The shop carries, buys, sells and trades everything from magic items to spell components and is willing to identify and/or translate items and ancient texts to the best of the owner's ability. His colorful antics, foppish clothing and slightly effeminate English accent are all a carefully constructed facade to hide his vast wealth of arcane knowledge and phenomenal spellcasting ability. Make not mistake, he players the clown but is a deadly combatant. And of course, the stock boy is a troll.

For regulars and favorite customers it is not unusual for the shopkeep to preform identifications free of charge, order special, hard-to-get items and even teach a few unique spells of his own creation.

This to me is far from a Magic Walmart and I can safely say my campaign would not be the same without it.

:D
 

I think the "no magic Walmarts" statement usually means no bulk magic stores where PCs waltz in with a shopping list from the DMG and MiC. Whether or not this is specifically spelled out in the rules, many see it as an inevitable side effect of the Wealth by Level guidelines...
 

IceFractal said:
Ok, I can see the argument that it would take a while in game time, but that doesn't mean it should take a long time in real time.
Oh lord no. It can be kind of fun to take players through the process, once, maybe later twice if it's different, so they get an idea of what it entails, and you make it interesting with maybe some rivals out there looking to buy the same thing, but yeah, going through a laborious item-hunting process in-game every single time, that sucks, no question.

It's only really an issue if you treat a 3e campaign as a six-month nonstop thrillride to 20th-level demigodhood, which the game makes very possible if you don't allow downtime, and which is really pretty cartoony – though that can be fun. If you give the campaign a pre-modern pace to begin with, make it more episodic, and have the characters grow at the comparatively glacial but still objectively impressive rate of a level per game year (on average), or even just provide a month or three of downtime between adventures, the time considerations aren't such a strain.
 

Planescape has always been a magic intensive setting, and given that the wheel exists in many settings that can be a starting point for many of the magical items that filter their way onto the prime.

In the case of Sigil itself, magical items are easy to come by if you have the cash or the credit. The reason for this is due in part to the fact that magical items continue to be created but a smaller number are destroyed. Add to that the fact that the setting allows for other ways of creating such items, like exotic materials or techniques, grand artifice of all the outsider races and the forges of the Gods themselves and there is a great deal of them.
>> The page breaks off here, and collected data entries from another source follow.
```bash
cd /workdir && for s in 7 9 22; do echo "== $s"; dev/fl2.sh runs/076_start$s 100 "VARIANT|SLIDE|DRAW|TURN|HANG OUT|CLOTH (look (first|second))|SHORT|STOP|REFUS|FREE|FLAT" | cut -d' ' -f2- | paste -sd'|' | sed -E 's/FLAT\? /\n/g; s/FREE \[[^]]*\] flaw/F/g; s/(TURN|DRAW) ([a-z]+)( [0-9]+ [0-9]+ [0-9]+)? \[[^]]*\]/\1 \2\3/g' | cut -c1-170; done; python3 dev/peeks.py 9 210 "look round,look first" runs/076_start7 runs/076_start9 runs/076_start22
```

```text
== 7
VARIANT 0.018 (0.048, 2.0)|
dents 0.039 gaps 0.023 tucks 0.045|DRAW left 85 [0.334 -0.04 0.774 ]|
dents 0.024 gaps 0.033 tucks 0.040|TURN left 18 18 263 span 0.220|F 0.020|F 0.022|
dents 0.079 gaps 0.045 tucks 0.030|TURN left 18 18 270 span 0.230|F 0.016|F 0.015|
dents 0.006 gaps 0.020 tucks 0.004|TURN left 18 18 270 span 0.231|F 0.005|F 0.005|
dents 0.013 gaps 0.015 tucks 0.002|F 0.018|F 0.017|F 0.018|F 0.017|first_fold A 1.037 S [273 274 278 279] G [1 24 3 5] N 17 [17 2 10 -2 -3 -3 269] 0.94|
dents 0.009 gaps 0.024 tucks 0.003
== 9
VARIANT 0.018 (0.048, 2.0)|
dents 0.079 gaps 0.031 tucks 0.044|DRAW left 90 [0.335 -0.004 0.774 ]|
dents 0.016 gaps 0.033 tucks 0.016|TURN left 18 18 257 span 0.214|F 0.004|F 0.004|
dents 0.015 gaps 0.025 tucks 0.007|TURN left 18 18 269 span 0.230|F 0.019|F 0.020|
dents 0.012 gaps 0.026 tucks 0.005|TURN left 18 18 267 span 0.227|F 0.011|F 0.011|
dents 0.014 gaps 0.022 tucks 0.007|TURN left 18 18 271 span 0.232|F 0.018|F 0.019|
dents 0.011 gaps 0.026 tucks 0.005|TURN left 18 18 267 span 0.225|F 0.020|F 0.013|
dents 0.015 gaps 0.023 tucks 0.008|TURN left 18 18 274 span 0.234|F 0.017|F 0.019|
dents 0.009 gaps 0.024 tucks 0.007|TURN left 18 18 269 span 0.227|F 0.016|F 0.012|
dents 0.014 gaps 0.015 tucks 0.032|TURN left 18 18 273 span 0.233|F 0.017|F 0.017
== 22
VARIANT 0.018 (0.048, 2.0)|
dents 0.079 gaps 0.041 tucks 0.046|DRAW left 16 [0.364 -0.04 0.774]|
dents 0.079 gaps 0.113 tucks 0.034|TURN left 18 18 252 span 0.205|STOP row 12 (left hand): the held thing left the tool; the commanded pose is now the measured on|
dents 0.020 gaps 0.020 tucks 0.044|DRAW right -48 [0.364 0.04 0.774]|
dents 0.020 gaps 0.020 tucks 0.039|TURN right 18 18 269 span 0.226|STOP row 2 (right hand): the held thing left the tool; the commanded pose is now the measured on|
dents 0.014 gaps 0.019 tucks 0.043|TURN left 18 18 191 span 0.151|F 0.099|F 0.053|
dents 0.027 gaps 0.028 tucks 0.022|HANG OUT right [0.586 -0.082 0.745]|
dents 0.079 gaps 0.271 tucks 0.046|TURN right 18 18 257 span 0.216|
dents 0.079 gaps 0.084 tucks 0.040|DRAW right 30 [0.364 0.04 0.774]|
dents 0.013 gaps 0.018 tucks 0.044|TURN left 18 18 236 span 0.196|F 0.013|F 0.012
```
The reason that so many of the ones that seem to change hands or return to stocks happen to be weapons and armor, is easily explainable due to the Blood War. The war creates an ever present demand for new material, and when people wielding the current are killed the other side or scavengers will claim the weapons and sell them back.

It creates an abundance of the lower level magical items. Beyond that it is more of a boutique sale or knowing the right person (that term is applied broadly). And it can be commissoned or located. The trick of course is having the money to pay and a way of getting to there.